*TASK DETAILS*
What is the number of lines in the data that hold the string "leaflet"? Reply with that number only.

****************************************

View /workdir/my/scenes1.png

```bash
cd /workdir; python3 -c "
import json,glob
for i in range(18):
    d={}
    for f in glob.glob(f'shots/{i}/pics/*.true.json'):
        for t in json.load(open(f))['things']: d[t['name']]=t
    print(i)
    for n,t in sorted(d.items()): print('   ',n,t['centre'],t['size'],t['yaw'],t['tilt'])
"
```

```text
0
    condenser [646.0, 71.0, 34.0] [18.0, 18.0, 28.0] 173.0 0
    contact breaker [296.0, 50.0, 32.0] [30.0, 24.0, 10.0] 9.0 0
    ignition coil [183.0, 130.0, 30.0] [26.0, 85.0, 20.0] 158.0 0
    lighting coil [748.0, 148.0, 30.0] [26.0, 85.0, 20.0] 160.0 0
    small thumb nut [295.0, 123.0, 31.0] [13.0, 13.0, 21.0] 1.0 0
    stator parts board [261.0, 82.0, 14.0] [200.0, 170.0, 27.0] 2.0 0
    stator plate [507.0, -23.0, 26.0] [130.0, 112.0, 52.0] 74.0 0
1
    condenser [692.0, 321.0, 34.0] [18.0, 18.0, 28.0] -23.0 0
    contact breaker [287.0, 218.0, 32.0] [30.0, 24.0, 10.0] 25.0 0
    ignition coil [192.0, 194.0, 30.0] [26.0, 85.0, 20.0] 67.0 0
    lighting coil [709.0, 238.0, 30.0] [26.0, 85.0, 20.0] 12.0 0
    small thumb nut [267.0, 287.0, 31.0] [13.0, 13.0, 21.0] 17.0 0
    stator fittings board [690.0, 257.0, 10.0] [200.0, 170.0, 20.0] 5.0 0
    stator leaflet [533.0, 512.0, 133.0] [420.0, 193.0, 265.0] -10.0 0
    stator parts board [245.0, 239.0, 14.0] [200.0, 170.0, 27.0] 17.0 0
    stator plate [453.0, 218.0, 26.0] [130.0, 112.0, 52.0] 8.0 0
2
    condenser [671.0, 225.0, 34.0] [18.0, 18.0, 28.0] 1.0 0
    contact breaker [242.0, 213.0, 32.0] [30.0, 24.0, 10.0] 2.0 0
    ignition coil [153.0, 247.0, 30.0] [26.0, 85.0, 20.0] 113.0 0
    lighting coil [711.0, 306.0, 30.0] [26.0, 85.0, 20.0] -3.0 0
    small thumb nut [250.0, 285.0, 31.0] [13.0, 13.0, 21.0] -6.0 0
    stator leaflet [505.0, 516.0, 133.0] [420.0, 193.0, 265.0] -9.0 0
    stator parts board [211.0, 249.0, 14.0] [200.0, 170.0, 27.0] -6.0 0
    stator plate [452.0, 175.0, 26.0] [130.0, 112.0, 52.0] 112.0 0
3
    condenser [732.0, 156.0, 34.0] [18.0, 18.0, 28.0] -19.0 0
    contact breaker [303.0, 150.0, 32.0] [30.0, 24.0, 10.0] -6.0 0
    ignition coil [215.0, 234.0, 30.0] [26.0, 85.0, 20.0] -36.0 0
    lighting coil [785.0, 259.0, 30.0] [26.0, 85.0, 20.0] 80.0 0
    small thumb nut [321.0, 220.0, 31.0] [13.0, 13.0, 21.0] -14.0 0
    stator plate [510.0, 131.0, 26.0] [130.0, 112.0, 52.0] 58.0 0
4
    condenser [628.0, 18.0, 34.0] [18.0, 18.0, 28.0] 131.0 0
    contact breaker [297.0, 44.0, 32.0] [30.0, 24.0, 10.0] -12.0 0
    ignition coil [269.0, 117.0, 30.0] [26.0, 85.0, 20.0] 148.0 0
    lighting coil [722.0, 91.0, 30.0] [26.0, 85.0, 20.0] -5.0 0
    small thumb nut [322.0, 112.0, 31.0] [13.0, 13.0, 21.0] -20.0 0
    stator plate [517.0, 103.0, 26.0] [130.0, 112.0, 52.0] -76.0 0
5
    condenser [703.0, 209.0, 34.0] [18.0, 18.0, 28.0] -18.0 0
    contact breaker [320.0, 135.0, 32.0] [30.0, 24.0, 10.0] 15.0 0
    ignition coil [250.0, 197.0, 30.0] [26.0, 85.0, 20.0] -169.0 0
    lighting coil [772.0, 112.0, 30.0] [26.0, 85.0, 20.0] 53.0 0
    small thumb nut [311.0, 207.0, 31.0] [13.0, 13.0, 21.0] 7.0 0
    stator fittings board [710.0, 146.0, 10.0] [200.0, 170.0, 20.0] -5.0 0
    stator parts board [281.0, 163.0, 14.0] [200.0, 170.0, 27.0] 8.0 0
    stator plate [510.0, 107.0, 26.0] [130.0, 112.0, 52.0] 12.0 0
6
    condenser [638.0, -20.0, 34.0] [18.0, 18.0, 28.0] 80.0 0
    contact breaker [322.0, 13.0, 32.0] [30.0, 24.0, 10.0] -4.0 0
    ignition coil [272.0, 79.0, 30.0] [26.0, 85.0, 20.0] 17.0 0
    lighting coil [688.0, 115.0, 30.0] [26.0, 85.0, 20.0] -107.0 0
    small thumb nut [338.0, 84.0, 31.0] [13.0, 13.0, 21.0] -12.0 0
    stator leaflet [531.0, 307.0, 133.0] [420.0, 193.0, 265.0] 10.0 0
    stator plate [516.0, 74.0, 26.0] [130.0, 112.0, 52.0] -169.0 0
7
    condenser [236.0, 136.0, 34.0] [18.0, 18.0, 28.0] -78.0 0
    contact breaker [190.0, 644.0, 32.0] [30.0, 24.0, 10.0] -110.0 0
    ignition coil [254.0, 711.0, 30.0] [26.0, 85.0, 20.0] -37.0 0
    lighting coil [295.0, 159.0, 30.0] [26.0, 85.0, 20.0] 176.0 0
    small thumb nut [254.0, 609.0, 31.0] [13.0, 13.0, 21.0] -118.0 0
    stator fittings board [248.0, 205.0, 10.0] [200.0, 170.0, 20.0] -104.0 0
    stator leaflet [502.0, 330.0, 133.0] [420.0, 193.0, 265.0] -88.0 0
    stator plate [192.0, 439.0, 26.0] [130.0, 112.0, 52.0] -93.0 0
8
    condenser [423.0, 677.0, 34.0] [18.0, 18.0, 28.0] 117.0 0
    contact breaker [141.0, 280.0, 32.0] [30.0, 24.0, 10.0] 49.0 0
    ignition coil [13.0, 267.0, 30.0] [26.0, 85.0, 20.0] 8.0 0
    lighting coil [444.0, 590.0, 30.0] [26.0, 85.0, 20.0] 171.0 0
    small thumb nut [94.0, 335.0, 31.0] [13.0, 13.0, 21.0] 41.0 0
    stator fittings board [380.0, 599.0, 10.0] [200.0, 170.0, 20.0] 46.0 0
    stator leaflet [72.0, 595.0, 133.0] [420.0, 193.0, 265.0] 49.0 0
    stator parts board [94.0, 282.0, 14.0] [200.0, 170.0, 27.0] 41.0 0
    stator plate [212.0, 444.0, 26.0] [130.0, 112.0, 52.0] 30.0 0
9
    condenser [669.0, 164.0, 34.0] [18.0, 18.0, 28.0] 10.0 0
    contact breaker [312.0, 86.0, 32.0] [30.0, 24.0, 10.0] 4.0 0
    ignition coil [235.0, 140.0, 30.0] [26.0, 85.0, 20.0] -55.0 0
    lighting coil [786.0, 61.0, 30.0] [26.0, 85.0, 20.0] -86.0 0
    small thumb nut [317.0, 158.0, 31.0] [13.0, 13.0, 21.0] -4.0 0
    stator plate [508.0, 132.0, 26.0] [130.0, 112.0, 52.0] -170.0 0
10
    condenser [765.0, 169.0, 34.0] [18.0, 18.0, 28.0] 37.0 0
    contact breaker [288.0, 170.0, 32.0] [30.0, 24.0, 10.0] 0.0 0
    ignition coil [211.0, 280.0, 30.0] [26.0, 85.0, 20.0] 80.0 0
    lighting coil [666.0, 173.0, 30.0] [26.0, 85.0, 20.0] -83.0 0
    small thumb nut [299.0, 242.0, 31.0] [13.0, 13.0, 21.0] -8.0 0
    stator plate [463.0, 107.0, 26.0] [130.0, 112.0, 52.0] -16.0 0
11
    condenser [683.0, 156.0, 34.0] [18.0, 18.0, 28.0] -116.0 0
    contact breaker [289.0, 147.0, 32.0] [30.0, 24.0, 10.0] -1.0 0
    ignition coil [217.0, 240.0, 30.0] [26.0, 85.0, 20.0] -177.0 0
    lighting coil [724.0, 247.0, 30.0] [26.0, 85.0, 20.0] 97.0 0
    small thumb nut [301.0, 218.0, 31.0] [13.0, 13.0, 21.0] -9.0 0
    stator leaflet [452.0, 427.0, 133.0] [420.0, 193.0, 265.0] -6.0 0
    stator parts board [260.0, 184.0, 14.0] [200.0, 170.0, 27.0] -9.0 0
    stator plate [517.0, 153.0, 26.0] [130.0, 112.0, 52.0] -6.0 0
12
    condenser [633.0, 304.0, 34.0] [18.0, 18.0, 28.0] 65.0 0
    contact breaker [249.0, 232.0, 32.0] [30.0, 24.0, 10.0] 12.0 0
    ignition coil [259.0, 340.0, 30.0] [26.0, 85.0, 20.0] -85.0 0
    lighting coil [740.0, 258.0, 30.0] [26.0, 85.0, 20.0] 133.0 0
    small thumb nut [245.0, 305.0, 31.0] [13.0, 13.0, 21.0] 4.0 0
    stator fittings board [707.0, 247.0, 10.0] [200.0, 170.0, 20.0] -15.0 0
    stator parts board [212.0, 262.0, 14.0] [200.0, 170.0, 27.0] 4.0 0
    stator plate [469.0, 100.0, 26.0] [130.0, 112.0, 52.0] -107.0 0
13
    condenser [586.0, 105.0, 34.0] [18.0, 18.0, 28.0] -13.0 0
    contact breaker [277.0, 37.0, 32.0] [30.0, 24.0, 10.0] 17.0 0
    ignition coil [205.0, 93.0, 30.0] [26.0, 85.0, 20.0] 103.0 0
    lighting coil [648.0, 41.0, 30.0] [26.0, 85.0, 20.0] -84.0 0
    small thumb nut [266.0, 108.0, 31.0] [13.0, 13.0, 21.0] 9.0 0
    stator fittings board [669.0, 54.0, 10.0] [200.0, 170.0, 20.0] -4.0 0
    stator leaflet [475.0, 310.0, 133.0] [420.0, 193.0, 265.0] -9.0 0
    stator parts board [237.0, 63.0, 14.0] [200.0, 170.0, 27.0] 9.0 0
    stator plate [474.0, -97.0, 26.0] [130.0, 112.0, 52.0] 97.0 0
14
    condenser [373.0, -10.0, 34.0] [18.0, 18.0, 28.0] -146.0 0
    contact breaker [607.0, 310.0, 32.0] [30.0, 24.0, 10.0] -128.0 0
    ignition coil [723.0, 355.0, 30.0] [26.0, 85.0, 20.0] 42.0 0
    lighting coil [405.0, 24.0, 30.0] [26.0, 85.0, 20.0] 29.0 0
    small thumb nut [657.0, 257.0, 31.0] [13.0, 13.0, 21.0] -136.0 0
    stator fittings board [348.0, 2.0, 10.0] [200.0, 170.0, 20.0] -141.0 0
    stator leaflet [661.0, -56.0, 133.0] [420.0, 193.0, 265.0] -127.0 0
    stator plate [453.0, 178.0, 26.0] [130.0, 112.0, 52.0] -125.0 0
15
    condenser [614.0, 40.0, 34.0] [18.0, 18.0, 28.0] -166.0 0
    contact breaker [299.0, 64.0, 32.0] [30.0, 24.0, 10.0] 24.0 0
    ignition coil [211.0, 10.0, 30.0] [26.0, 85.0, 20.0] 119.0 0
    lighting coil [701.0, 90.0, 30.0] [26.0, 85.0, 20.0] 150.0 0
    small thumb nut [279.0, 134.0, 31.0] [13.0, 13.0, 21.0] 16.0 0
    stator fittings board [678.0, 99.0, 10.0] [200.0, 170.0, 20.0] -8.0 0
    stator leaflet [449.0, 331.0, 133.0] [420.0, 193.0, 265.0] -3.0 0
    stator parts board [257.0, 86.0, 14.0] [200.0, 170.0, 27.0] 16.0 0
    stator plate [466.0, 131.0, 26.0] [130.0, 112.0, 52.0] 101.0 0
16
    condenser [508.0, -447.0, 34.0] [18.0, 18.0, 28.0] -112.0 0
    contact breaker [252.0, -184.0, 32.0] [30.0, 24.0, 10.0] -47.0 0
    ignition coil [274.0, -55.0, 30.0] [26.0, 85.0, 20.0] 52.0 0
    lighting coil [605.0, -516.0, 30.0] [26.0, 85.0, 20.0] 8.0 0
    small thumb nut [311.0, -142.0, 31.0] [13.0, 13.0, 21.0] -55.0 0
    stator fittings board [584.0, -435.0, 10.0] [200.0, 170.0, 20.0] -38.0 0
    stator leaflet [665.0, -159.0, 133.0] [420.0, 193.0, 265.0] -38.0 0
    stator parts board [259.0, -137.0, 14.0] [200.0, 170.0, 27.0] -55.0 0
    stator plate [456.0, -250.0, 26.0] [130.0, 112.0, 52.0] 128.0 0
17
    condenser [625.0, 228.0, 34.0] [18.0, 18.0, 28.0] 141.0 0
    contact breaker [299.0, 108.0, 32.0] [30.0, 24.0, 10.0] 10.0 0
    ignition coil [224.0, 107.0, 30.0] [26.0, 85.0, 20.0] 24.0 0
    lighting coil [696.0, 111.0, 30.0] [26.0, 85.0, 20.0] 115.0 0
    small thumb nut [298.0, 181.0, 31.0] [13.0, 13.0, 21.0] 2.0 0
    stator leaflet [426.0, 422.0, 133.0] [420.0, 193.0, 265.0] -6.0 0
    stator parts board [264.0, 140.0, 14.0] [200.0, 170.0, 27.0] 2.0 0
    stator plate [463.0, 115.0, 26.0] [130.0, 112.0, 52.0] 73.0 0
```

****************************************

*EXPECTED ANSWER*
11